Think a corn feeder would fall under the category of trapping/baiting. Not really hunting. Not saying there's anything wrong with it, just I don't think setting traps for deer by baiting them is the same as "hunting" them. Will I do it? Damn right. Would I compare killing a deer that way with someone who actually hunt for a deer in the rocky mountains of Idaho where baiting is illegal? Not likely.


Originally Posted By: Frenzy
Not my definition txshntr, it's webster's. And you are right, I guess by the definition of the word most methods of shooting a deer could fall under it. That's why when I posted I said I consider a feeder trapping/baiting, not hunting. Hunting involves chasing or searching for your prey. I do not consider sitting in a deer stand, using bait, and waiting for the deer to come to you hunting. Though in Texas, obviously that's the meaning of the word. Go to the NW and hunt and ask where the feeder's are and you'll probably get the same response's I am getting here lol.

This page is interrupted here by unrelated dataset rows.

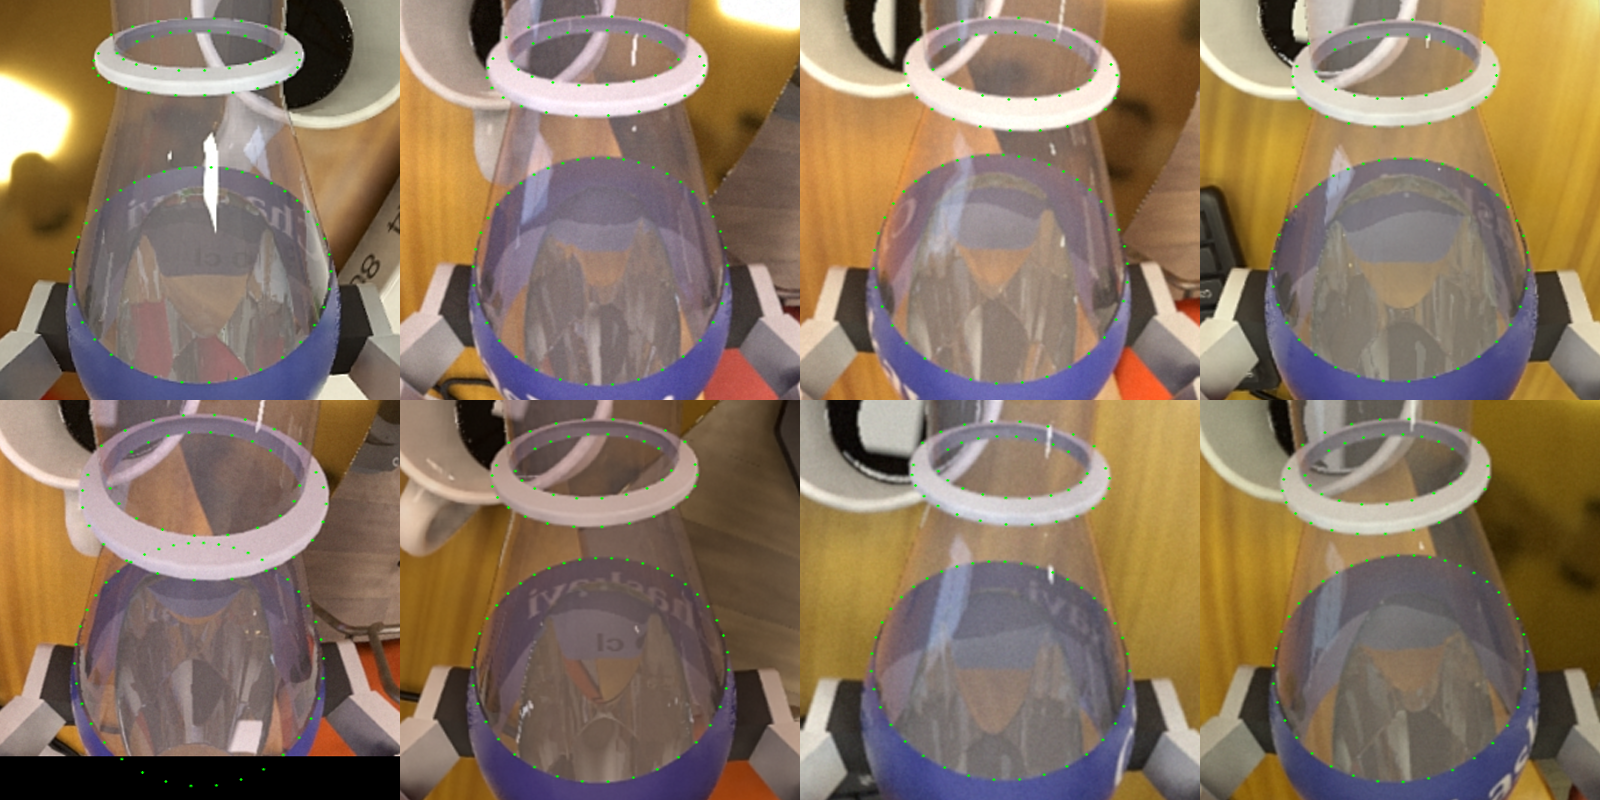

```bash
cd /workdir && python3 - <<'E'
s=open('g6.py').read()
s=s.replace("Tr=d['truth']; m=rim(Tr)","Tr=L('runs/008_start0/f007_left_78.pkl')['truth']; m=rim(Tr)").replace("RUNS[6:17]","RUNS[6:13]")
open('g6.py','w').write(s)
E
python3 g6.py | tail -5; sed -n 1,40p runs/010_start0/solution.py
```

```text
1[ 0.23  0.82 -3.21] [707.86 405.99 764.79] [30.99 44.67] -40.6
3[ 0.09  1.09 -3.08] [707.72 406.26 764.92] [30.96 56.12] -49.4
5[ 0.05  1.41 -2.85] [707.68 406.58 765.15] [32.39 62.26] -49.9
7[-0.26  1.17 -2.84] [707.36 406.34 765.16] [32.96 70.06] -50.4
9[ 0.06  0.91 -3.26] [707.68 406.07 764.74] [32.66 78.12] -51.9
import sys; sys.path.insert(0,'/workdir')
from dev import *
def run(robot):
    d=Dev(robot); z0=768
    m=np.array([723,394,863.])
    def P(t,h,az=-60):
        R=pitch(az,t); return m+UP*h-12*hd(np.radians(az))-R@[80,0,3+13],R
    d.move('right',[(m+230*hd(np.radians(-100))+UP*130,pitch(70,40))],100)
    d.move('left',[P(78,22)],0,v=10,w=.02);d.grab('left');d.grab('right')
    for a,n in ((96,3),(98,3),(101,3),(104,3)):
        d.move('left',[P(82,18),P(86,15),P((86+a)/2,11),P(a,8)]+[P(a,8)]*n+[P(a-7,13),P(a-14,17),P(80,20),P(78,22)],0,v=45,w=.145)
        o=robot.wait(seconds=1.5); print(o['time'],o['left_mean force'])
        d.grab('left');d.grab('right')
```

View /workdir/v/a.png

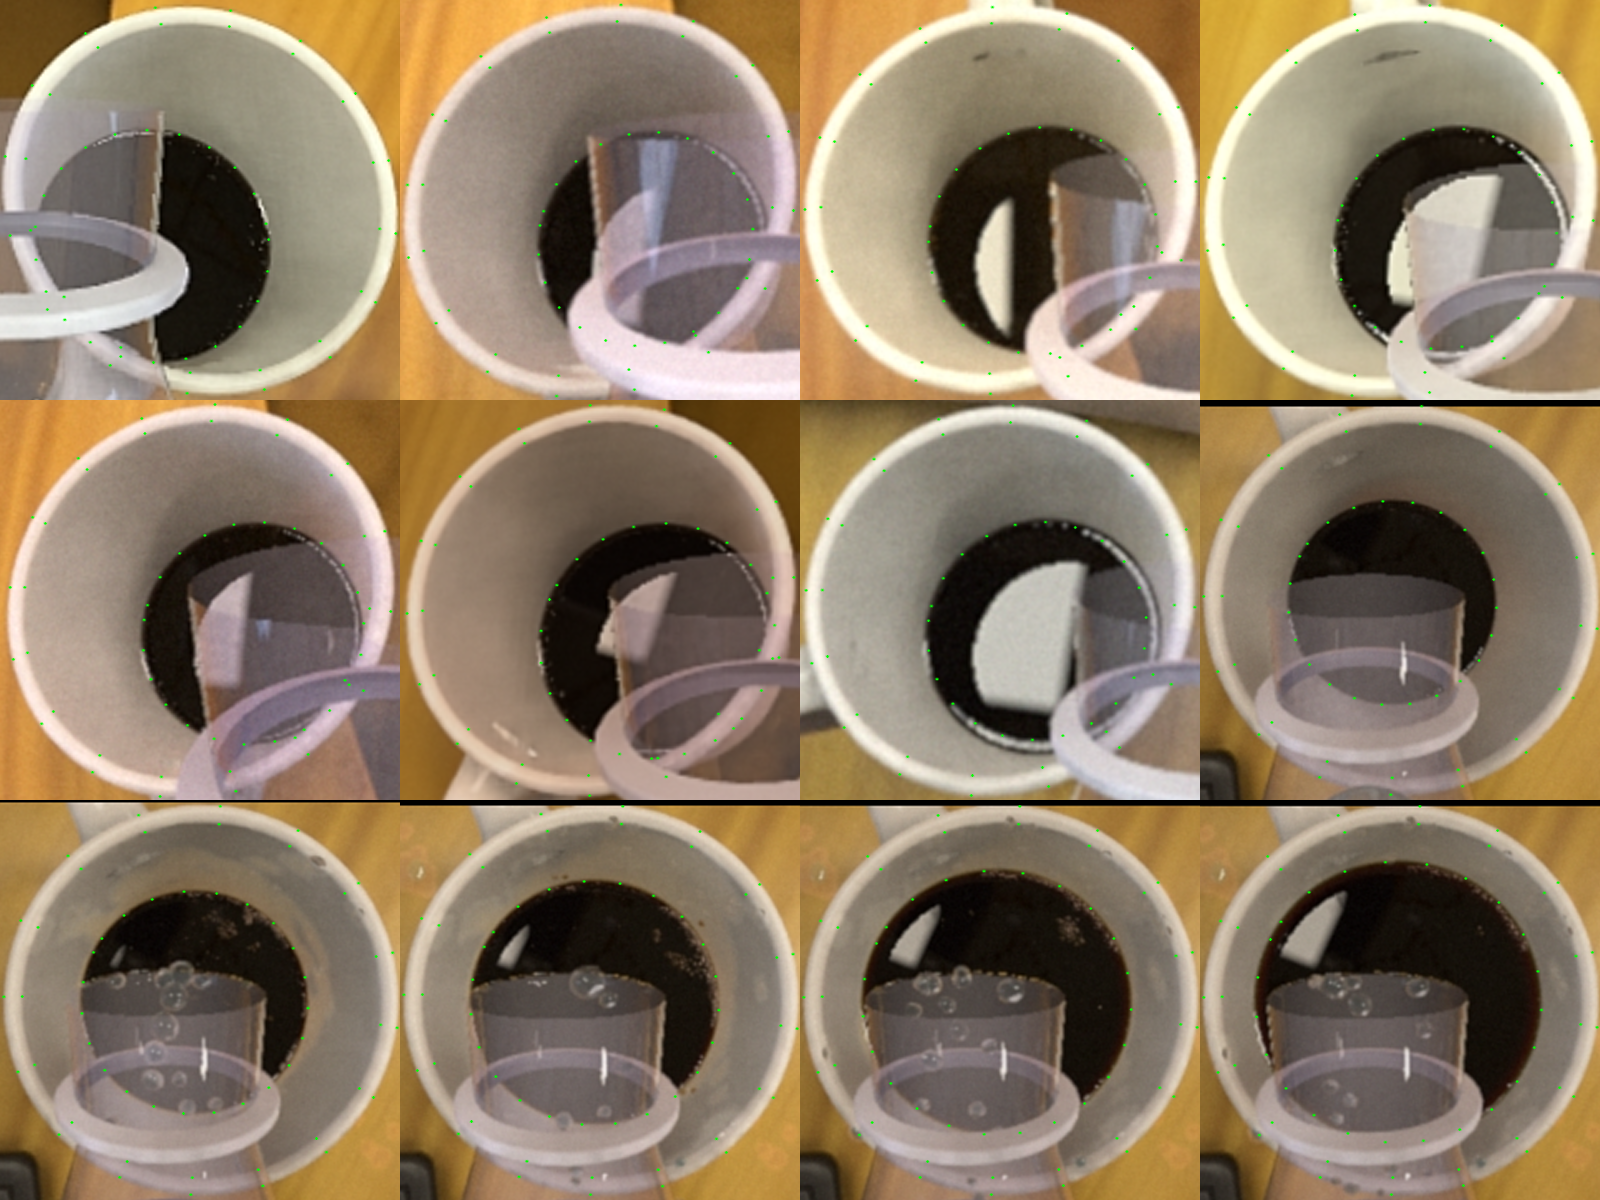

PS Ya'll are too damn sensitive, jeez.


Ok. So, by the definition that you have chose to support your claim, hunting by pretty much any means is trapping rather than hunting. Even stalking by your definition would not be hunting because you would catch the prey "unaware."

So what exactly is hunting by your hunting? Sitting in a blind over a food plot? Sitting over a trail that leads to/from a bedding or feeding area? Calling deer in or using an attractant?

Not sensitive at all. Just curious how the "other side" thinks.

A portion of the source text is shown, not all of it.